L’ SOS della nave era stato raccolto in tempo reale e la Fenice che aveva le caldaie in moto non tardò molto a raggiungere il luogo dell’affondamento per iniziare la caccia col Sonar a colpi di bombe di profondità.

La Corvetta Fenice era una splendida nave entrata in servizio da solo qualche mese e rappresentava il meglio di ciò che potesse avere la Reale Marina Italiana in quel fine estate del 43.

Quella mattina la fortuna sembrò volgere dalla parte delgli italiani, il Sonar registrava un segnale anomalo in movimento e senza dubbio doveva essere il sommergibile inglese che cercava di sfuggire in immersione ai suoi cacciatori.

Il comandante -….sembrava sapere esattamente dove condurre la nave in effetti il comando Marina gli aveva passato l’informazione che questo sommergibile si nascondesse tra i relitti delle navi che lui stesso aveva affondato in un determinato punto) e ordinava che quella particolare zona fosse battuta palmo a palmo.

Dalla tramoggia a poppa della nave scivolavano silenziose le bombe di profondità seguite dopo una snervante attesa, da parte dei due equipaggi con sentimenti opposti, da cupe esplosioni culminate con un mare di schiuma in veloce emersione.

La corvetta andò così avanti per ore alternando i lanci di bombe di profondità a silenziosi giri concentrici con il Sonar a scandagliare il fondo. Ad un certo punto, dopo una poderosa serie di bombe, vennero a galla tracce di carburante misto ad olio tra l’esultanza dei marinai italiani.

Finalmente quel maledetto inglese che era il responsabile della morte di tanti marinai e la fine anticipata di meravigliose navi aveva avuto il fatto suo! Ma il comandante… era scettico, poteva essere un trucco degli inglesi ed ordinò che la caccia continuasse fino alla fine di tutte le bombe di profondità presenti a bordo.

Era quasi sera quando la Corvetta Fenice rientrò alla base.

Brevi segnali luminosi avvisarono il faro situato alle isole Pedagne e l’equipaggio schierato sulla plancia ricevette la benvenuta dalla base navale ma… insieme agli equipaggi delle altre navi italiane vi era un equipaggio molto particolare , anche lui contento di esser lì a ricevere con tutti gli onori la nostra più bella caccia sommergibili presente a Brindisi: era l’equipaggio del sommergibile inglese, danneggiato che avendo saputo per radio della resa degli italiani si era rifugiato nel porto dove poche ore prima era salpata quella nave che voleva la sua morte.

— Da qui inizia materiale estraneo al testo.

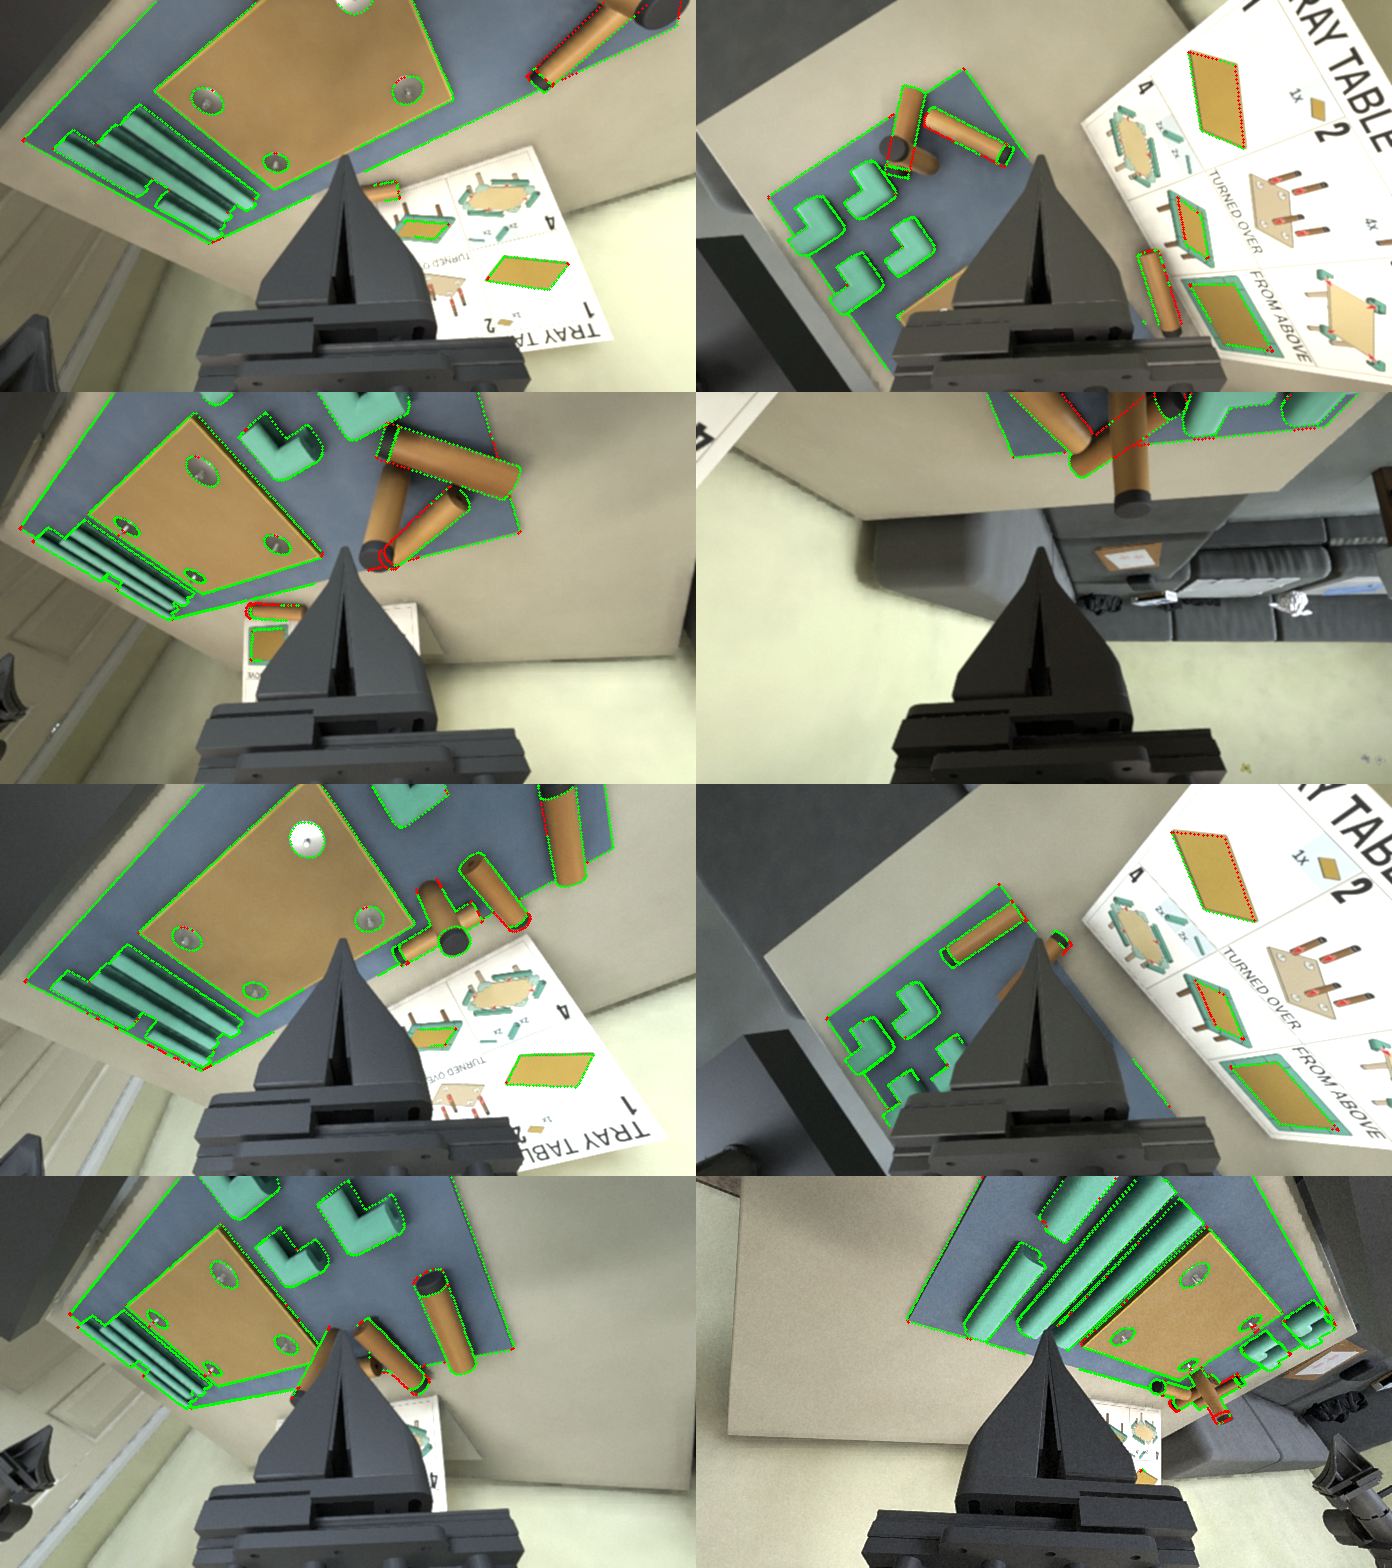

Sbigottiti i marinai della Fenice e tra questi vi era mio padre, osservavano il sommergibile inglese placidamente attraccato con l’Union Jack sventolante sul torrione, salutarli con gli hurrà.

La guerra nella sua follia è pronta a cambiare di ruolo alle sue vittime esigendo comunque un tributo di sangue.

In quelle stesse ore la Casa Savoia fuggiva vergognosamente da Roma lasciata difesa solo da coraggiosi ufficiali e semplici cittadini che resistendo ai tedeschi lavavano con il loro sangue il tradimento della monarchia.

Ma, di tutto ciò i marinai schierati sulla nave Fenice erano totalmente all’oscuro avendo osservato rigorosamente durante quell’8 settembre del 43 il silenzio radio.

Solo giunti al porto seppero che avevano combattuto per ore contro un nemico che formalmente non lo era più…

Quella sera i tre marinai di origine slava , che avevano fondato sulla nave una cellula clandestina del partito comunista, furono visti dall’equipaggio rimanere appartati, confabulando nella loro lingua, scuri in volto.

Il giorno dopo all’appello i tre slavi e i loro moschetti di ordinanza mancavano all’appello .

Si seppe in seguito che si erano calati nottetempo in acqua, eludendo le sentinelle e caricati a bordo di un peschereccio di loro connazionali, erano fuggiti nel loro paese a combattere nelle file dell’armata di liberazione di TITO.

A qualche centinaio di chilometri da Brindisi, altri valorosi soldati stavano prendendo una decisione importante : erano gli uomini liberi della divisione Acqui che votavano di resistere ai tedeschi , per salvare l’onore di una patria infangata dal fascismo e da una monarchia vigliacca e complice.

Mille chilometri più a nord a POLA , i giovani aspiranti ufficiali della scuola della Marina Militare Italiana salivano a bordo su un veliero e al calare della notte riuscivano a forzare il blocco tedesco e fare rotta verso Brindisi. Più sfortunati furono i sottufficiali della scuola CEMM di Pola, il loro veliero, partito in ritardo fu bloccato dalle motocannoniere tedesche ed una volta sbarcati iniziarono un terribile viaggio verso i campi di concentramento in Germania dai quali non fecero più ritorno.

Tra gli ufficiali che fortunosamente giunsero a Brindisi e che furono alloggiati presso il Collegio Navale, vi era l’onorevole ammiraglio Falco Accame e questa esperienza segnò la sua vita.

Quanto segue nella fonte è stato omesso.